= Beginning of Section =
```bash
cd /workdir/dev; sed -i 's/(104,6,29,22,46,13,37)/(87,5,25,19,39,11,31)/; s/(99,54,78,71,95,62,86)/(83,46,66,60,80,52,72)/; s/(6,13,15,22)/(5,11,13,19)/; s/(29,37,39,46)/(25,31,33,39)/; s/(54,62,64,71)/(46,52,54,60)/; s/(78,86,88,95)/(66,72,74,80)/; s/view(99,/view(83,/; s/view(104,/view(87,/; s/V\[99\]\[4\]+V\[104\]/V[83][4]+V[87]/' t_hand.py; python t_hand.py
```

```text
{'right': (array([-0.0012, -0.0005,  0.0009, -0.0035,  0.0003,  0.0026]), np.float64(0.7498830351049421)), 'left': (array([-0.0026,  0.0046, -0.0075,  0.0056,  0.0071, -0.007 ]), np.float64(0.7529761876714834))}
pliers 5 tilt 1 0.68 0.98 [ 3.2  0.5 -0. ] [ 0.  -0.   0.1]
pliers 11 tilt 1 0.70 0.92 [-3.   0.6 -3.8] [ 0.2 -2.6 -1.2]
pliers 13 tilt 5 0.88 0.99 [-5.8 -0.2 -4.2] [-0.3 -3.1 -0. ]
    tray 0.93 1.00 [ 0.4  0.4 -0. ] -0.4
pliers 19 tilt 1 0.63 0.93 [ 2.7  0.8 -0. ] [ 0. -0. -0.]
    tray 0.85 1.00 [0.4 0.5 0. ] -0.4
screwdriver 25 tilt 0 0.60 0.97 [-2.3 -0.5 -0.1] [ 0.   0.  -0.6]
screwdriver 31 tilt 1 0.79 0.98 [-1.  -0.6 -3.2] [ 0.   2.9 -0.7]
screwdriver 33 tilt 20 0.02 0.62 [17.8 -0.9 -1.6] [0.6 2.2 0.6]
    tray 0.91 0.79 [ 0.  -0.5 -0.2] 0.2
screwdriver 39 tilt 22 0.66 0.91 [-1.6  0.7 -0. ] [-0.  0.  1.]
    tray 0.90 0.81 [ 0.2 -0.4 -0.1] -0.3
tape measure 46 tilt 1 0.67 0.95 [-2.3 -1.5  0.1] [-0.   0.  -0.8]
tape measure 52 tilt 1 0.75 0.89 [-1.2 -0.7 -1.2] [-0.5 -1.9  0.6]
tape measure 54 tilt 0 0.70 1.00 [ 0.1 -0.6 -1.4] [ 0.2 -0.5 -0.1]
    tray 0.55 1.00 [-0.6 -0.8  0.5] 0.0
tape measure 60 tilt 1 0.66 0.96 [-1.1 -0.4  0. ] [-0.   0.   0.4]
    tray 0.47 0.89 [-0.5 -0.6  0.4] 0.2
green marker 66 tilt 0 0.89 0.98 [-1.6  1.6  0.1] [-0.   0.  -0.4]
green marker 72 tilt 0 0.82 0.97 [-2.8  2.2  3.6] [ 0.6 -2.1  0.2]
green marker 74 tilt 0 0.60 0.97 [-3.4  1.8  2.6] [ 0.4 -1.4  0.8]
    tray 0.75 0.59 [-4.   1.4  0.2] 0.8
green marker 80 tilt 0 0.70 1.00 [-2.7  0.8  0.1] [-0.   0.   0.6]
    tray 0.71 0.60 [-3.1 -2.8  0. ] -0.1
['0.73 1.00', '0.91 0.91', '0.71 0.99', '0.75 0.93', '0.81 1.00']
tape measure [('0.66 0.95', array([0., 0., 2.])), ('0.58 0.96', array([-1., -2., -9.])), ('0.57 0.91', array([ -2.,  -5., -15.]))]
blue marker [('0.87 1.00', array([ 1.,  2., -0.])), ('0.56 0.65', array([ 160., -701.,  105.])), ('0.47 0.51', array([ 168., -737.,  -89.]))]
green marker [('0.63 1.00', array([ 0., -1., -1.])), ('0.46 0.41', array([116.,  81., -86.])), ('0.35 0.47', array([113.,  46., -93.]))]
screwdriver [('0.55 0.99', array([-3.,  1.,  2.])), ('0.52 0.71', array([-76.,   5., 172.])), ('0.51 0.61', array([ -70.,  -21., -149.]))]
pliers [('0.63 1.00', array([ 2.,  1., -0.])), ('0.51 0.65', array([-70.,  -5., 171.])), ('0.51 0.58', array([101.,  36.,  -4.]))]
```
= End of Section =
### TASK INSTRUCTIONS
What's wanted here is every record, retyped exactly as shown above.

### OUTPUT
```bash
cd /workdir/dev; sed -i 's/(104,6,29,22,46,13,37)/(87,5,25,19,39,11,31)/; s/(99,54,78,71,95,62,86)/(83,46,66,60,80,52,72)/; s/(6,13,15,22)/(5,11,13,19)/; s/(29,37,39,46)/(25,31,33,39)/; s/(54,62,64,71)/(46,52,54,60)/; s/(78,86,88,95)/(66,72,74,80)/; s/view(99,/view(83,/; s/view(104,/view(87,/; s/V\[99\]\[4\]+V\[104\]/V[83][4]+V[87]/' t_hand.py; python t_hand.py
```

```text
{'right': (array([-0.0012, -0.0005,  0.0009, -0.0035,  0.0003,  0.0026]), np.float64(0.7498830351049421)), 'left': (array([-0.0026,  0.0046, -0.0075,  0.0056,  0.0071, -0.007 ]), np.float64(0.7529761876714834))}
pliers 5 tilt 1 0.68 0.98 [ 3.2  0.5 -0. ] [ 0.  -0.   0.1]
pliers 11 tilt 1 0.70 0.92 [-3.   0.6 -3.8] [ 0.2 -2.6 -1.2]
pliers 13 tilt 5 0.88 0.99 [-5.8 -0.2 -4.2] [-0.3 -3.1 -0. ]
    tray 0.93 1.00 [ 0.4  0.4 -0. ] -0.4
pliers 19 tilt 1 0.63 0.93 [ 2.7  0.8 -0. ] [ 0. -0. -0.]
    tray 0.85 1.00 [0.4 0.5 0. ] -0.4
screwdriver 25 tilt 0 0.60 0.97 [-2.3 -0.5 -0.1] [ 0.   0.  -0.6]
screwdriver 31 tilt 1 0.79 0.98 [-1.  -0.6 -3.2] [ 0.   2.9 -0.7]
screwdriver 33 tilt 20 0.02 0.62 [17.8 -0.9 -1.6] [0.6 2.2 0.6]
    tray 0.91 0.79 [ 0.  -0.5 -0.2] 0.2
screwdriver 39 tilt 22 0.66 0.91 [-1.6  0.7 -0. ] [-0.  0.  1.]
    tray 0.90 0.81 [ 0.2 -0.4 -0.1] -0.3
tape measure 46 tilt 1 0.67 0.95 [-2.3 -1.5  0.1] [-0.   0.  -0.8]
tape measure 52 tilt 1 0.75 0.89 [-1.2 -0.7 -1.2] [-0.5 -1.9  0.6]
tape measure 54 tilt 0 0.70 1.00 [ 0.1 -0.6 -1.4] [ 0.2 -0.5 -0.1]
    tray 0.55 1.00 [-0.6 -0.8  0.5] 0.0
tape measure 60 tilt 1 0.66 0.96 [-1.1 -0.4  0. ] [-0.   0.   0.4]
    tray 0.47 0.89 [-0.5 -0.6  0.4] 0.2
green marker 66 tilt 0 0.89 0.98 [-1.6  1.6  0.1] [-0.   0.  -0.4]
green marker 72 tilt 0 0.82 0.97 [-2.8  2.2  3.6] [ 0.6 -2.1  0.2]
green marker 74 tilt 0 0.60 0.97 [-3.4  1.8  2.6] [ 0.4 -1.4  0.8]
    tray 0.75 0.59 [-4.   1.4  0.2] 0.8
green marker 80 tilt 0 0.70 1.00 [-2.7  0.8  0.1] [-0.   0.   0.6]
    tray 0.71 0.60 [-3.1 -2.8  0. ] -0.1
['0.73 1.00', '0.91 0.91', '0.71 0.99', '0.75 0.93', '0.81 1.00']
tape measure [('0.66 0.95', array([0., 0., 2.])), ('0.58 0.96', array([-1., -2., -9.])), ('0.57 0.91', array([ -2.,  -5., -15.]))]
blue marker [('0.87 1.00', array([ 1.,  2., -0.])), ('0.56 0.65', array([ 160., -701.,  105.])), ('0.47 0.51', array([ 168., -737.,  -89.]))]
green marker [('0.63 1.00', array([ 0., -1., -1.])), ('0.46 0.41', array([116.,  81., -86.])), ('0.35 0.47', array([113.,  46., -93.]))]
screwdriver [('0.55 0.99', array([-3.,  1.,  2.])), ('0.52 0.71', array([-76.,   5., 172.])), ('0.51 0.61', array([ -70.,  -21., -149.]))]
pliers [('0.63 1.00', array([ 2.,  1., -0.])), ('0.51 0.65', array([-70.,  -5., 171.])), ('0.51 0.58', array([101.,  36.,  -4.]))]
```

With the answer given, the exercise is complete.